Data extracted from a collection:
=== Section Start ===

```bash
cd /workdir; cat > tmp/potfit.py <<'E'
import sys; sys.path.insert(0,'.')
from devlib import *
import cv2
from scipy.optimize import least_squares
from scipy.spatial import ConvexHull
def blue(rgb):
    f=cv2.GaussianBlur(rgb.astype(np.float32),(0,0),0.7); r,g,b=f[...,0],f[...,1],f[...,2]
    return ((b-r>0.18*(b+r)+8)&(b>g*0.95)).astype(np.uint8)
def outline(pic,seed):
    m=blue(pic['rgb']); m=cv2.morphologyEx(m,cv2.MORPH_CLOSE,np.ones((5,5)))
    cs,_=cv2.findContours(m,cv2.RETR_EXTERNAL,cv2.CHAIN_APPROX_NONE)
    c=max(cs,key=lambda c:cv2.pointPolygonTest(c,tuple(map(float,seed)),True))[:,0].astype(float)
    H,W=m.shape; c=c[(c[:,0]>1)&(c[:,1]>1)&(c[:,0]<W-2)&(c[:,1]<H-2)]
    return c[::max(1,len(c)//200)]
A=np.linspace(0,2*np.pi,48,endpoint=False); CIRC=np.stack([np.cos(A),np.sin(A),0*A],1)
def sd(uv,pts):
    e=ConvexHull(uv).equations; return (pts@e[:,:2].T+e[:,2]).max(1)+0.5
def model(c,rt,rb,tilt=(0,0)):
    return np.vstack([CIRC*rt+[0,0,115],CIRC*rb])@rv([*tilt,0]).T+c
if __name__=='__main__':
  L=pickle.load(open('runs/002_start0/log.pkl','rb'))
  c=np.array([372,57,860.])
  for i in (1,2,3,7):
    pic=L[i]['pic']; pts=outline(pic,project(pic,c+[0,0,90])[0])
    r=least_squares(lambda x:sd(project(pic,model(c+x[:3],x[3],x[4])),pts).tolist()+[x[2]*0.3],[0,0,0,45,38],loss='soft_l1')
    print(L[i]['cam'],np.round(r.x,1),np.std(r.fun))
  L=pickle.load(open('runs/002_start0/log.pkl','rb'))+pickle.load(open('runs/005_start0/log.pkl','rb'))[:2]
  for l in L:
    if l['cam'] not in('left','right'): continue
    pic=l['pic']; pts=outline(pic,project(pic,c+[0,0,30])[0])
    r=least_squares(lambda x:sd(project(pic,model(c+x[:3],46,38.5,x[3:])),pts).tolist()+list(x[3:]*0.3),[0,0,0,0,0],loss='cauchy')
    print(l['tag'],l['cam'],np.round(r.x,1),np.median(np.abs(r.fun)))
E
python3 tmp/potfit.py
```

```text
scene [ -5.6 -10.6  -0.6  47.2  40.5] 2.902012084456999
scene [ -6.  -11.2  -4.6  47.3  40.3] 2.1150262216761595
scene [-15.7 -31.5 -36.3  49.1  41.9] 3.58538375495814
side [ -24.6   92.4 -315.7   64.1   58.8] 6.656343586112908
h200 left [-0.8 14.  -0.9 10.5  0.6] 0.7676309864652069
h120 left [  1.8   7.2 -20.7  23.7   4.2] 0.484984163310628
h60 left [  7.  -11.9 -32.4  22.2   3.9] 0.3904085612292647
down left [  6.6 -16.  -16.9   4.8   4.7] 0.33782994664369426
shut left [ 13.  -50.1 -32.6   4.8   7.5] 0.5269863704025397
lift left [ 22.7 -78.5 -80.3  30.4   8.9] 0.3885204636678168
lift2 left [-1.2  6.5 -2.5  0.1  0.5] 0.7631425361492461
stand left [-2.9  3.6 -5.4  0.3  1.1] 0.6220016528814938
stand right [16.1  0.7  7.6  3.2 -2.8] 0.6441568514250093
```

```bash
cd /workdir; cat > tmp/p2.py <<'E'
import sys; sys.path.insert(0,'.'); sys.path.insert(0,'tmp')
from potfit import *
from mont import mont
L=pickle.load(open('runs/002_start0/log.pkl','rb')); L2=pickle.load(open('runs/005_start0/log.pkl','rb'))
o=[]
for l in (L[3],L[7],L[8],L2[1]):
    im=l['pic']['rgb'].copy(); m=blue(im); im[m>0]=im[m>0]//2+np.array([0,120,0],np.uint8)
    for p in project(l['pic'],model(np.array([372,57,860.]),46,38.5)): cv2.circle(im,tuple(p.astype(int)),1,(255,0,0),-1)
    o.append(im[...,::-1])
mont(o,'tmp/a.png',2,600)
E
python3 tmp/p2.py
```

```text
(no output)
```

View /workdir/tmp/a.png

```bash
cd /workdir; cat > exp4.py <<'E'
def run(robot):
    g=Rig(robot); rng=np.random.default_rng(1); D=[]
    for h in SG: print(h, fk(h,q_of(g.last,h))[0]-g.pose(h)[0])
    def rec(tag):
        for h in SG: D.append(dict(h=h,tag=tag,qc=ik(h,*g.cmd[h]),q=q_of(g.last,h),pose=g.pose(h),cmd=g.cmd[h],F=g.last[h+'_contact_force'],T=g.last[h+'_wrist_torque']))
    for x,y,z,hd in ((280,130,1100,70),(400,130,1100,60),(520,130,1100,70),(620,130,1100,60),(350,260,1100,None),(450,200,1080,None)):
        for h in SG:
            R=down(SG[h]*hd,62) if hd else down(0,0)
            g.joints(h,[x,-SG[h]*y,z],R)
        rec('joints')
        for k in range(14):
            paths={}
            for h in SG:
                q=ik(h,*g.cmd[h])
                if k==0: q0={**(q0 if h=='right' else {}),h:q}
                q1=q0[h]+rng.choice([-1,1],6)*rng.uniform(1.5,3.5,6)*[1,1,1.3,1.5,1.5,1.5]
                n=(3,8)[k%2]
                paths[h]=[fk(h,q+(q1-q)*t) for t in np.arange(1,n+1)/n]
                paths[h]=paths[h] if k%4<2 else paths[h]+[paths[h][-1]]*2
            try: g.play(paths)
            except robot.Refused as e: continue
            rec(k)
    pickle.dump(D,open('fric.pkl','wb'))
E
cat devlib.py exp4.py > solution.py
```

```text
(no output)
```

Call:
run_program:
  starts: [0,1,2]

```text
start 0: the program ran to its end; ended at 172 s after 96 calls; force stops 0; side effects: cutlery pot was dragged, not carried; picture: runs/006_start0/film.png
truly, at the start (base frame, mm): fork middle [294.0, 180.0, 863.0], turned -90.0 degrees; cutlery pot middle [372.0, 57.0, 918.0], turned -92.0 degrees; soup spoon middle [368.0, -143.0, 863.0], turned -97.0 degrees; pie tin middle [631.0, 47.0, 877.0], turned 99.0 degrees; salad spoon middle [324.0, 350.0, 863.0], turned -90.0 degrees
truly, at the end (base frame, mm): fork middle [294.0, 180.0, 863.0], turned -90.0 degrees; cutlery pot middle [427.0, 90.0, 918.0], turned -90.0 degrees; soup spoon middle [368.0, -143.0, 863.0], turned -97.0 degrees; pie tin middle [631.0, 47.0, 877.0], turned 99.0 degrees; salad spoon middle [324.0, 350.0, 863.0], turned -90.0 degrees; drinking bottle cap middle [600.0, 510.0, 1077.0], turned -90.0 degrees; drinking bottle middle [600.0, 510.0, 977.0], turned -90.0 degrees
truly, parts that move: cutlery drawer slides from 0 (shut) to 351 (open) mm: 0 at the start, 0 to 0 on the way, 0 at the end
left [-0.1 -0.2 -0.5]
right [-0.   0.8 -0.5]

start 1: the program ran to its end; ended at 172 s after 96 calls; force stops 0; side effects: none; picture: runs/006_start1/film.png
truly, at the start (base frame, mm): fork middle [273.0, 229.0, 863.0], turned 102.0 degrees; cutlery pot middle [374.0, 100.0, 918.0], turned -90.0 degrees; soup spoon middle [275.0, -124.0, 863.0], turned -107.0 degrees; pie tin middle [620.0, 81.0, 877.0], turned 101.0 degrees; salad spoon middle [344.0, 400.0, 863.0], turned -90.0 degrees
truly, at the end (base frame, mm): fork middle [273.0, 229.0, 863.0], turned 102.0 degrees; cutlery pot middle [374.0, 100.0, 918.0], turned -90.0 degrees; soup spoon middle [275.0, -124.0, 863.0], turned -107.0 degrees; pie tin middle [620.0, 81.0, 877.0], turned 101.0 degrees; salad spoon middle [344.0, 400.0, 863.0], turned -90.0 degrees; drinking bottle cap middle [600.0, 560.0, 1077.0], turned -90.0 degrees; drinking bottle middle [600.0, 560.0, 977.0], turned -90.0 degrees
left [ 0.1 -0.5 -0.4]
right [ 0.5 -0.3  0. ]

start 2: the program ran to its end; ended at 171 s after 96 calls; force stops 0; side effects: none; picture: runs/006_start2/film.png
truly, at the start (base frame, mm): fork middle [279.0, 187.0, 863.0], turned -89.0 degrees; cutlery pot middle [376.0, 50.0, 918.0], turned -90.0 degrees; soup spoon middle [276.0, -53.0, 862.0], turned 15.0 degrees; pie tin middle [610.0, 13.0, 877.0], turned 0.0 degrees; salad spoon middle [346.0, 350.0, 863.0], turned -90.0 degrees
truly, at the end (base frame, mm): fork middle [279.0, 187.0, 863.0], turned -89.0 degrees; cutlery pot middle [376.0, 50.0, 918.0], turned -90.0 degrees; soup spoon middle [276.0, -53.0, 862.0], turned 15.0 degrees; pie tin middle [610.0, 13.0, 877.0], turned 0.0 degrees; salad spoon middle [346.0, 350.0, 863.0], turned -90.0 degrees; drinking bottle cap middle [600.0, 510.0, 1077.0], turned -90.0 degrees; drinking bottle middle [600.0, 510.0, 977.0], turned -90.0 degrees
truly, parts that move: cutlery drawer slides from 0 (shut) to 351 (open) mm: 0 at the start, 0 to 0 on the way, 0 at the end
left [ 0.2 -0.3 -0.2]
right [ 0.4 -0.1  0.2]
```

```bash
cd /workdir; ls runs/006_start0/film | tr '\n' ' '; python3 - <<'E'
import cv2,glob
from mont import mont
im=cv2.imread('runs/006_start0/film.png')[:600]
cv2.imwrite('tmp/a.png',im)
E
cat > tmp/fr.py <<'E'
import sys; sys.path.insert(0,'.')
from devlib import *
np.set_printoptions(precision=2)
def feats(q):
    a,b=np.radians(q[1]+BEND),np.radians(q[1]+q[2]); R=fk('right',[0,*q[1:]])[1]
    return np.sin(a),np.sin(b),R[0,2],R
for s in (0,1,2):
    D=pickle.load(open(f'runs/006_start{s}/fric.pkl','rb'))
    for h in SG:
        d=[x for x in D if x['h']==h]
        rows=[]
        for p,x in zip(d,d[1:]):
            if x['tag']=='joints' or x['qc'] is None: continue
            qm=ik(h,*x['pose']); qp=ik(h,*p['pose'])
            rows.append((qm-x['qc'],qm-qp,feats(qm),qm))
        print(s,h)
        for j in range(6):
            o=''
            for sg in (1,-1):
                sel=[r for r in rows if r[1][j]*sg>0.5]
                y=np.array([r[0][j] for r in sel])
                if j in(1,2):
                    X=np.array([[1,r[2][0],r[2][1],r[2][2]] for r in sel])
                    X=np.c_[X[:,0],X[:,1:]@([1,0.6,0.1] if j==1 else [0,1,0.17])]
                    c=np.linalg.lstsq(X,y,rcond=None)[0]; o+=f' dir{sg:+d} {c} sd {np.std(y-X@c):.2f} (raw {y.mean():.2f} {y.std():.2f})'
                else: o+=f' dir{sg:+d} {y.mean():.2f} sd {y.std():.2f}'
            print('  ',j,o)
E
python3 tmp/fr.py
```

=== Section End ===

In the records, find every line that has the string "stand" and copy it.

stand left [-2.9  3.6 -5.4  0.3  1.1] 0.6220016528814938
stand right [16.1  0.7  7.6  3.2 -2.8] 0.6441568514250093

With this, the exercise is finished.